Acta Crystallogr E Crystallogr Commun. 2017 March 1; 73(Pt 3): 459–462.
Published online 2017 February 28. doi:  10.1107/S205698901700281X
PMCID: PMC5347077

Crystal structure of (2,2′-bi­pyridine-κ2 N,N′)bis­(3,5-di-tert-butyl-o-benzo­quinonato-κ2 O,O′)ruthenium(II)

Abstract

In the title mononuclear complex, [Ru(C14H20O2)2(C10H8N2)], the RuII ion has a distorted octa­hedral coordination environment defined by two N atoms of the chelating 2,2′-bi­pyridine ligand and four O atoms from two 3,5-di-tert-butyl-o-benzo­quinone ligands. In the crystal, the complex mol­ecules are linked by inter­molecular C—H(...)O hydrogen bonds and π–π stacking inter­actions between the 2,2′-bi­pyridine ligands [centroid–centroid distance = 3.538 (3) Å], resulting in a layer structure extending parallel to the ab plane.

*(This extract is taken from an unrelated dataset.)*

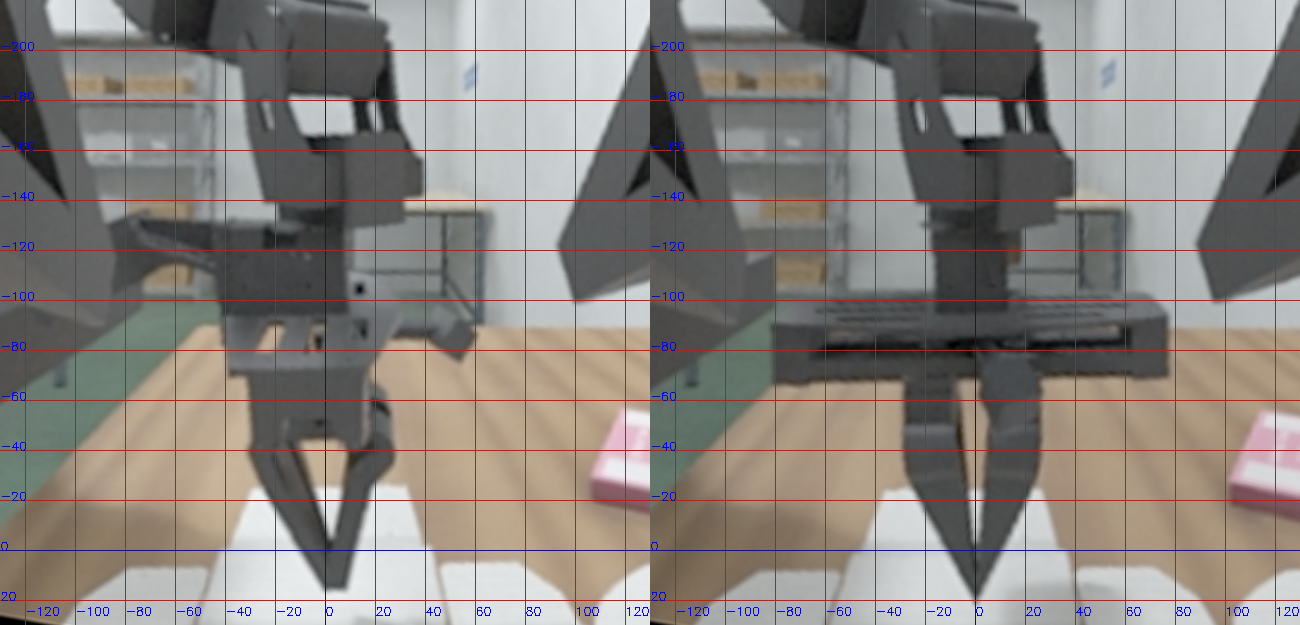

Keywords: crystal structure, Ru(II) complex, π–π stacking, 3,5-di-tert-butyl-o-benzo­quinone, 2,2′-bi­pyridine

Chemical context  

The coordination chemistry of o-quinone ligands has been a subject of inter­est since the beginning of the century, but only within the past decade have detailed studies on the composition and properties of o-quinone complexes been carried out. It has been reported that o-quinone derivatives are non-innocent electroactive ligands that can be found as neutral quinones, radical semi­quinones or dianionic catecholates (Lever et al., 1988  ). The coordination chemistry of ruthenium complexes has been studied over the past few decades because of their versatile and diverse applications in mol­ecular catalysis (Pagliaro et al., 2005  ; Ramakrishna & Bhat, 2011  ) and bioinorganic chemistry (van Rijt & Sadler, 2009  ). Ruthenium complexes with two o-quinone derivatives and one 2,2′-bi­pyridine (bpy) ligand, namely [Ru(bpy)(C6H4O2)2] and [Ru(bpy)(C14H20O2)2] (title compound), have been investigated by using various experimental techniques (Lever et al., 1988  ). Although the ruthenium metals in these complexes potentially could be in the (II), (III) or (IV) oxidation state, according to the oxidation states of the two o-quinone ligands, the state of the metals was confirmed to be bivalent by photoelectron spectroscopy. In order to obtain ruthenium(III) species, it was necessary to oxidize the complexes by silver perchlorate in non-aqueous media. Lever et al. (1988  ) concluded that the complexes are best regarded as RuII(bpy)(sq)2 (sq: semi­quinone anion-radical) with significant mixing of metal and ligand orbitals through Ru–sq π back-donation, which results in elongation of the C—O bonds of o-quinone ligands. This elongation has been demonstrated for [Ru(bpy)(C6H4O2)2] by X-ray single crystal analysis, but the structure of the title compound has not previously been characterized.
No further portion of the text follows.